The spokesman added: “The alarming rise in executions for drug offences in Saudi Arabia in recent days is at odds with the repeated promises by Crown Prince Mohamed Bin Salman to reduce the scope of the death penalty, and the moratorium on executions for drug offences announced by Saudi Arabia’s Human Rights Commission.

“We are calling on the international community to ask the Kingdom of Saudi Arabia to immediately stay Hussein’s execution, and impose a formal moratorium be put in place on executions for drug offences in Saudi Arabia.”

Saudi Arabian law currently allows for the death penalty for drug offences.

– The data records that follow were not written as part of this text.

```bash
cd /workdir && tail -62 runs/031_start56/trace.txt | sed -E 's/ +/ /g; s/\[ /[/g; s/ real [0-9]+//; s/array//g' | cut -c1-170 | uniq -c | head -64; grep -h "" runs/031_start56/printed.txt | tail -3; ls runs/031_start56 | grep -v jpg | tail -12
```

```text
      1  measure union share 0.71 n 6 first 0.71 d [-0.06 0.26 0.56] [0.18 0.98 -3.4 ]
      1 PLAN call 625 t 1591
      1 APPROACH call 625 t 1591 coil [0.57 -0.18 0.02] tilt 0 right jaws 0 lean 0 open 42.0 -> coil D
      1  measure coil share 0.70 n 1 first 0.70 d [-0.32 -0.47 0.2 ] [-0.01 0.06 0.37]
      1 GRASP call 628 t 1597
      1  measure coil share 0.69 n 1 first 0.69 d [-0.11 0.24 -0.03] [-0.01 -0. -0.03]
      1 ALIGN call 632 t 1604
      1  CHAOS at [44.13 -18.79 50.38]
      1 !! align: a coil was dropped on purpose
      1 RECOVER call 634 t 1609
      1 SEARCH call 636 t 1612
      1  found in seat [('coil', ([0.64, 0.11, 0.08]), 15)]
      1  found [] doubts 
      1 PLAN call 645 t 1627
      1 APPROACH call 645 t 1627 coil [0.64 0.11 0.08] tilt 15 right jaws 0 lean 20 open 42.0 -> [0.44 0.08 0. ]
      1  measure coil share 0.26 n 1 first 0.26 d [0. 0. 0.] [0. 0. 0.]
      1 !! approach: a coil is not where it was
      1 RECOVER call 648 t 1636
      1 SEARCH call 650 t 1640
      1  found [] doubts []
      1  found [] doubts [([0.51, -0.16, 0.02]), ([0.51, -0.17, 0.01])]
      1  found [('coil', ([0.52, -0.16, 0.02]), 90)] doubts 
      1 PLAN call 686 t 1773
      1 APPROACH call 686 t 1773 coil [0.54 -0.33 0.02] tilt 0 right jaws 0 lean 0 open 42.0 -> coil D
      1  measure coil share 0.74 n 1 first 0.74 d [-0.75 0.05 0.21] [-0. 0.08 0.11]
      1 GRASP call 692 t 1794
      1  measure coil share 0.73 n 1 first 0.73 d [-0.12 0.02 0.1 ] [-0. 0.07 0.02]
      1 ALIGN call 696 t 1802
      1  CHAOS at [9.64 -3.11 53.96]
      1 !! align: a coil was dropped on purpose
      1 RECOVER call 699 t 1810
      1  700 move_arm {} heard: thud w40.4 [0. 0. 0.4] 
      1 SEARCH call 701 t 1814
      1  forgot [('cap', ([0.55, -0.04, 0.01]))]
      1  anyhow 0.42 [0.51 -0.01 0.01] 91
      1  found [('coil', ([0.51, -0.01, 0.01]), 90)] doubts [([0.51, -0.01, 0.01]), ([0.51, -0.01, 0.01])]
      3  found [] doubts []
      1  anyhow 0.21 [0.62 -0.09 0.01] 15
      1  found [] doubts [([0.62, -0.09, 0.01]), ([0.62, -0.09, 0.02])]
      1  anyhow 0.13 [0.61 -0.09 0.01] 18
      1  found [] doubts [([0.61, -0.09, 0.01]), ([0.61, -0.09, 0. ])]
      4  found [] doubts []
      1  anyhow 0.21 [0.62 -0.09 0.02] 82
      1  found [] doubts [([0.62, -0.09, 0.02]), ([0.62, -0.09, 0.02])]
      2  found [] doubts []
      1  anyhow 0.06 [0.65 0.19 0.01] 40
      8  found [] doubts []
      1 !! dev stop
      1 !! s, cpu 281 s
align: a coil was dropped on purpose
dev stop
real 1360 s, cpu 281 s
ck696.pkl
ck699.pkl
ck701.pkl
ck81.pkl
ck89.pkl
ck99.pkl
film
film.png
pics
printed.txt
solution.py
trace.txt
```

In 2005, the Law on the Control of Narcotic and Psychotropic Substances made the following drug offences punishable by the death penalty: trafficking or smuggling narcotics; receiving such substances from a smuggler; importing or exporting narcotics; manufacturing drugs with the intent to trade; participating in any of the aforementioned activities and recidivism of possession or use offences.

Reprieve argues such offences do not meet the threshold of “most serious crimes” as defined by international standard setting bodies and so should not attract the death penalty.

Speaking four years ago, Mr bin Salman insisted his administration was trying to “minimise” capital punishment, with only people convicted of murder or manslaughter liable for capital punishment.

However, he is widely believed to have ordered the murder of Mr Kashoggi, who was killed in Saudi Arabia’s Istanbul consulate and subsequently dismembered.

Express.co.uk has contacted the Saudi embassy in London for comment.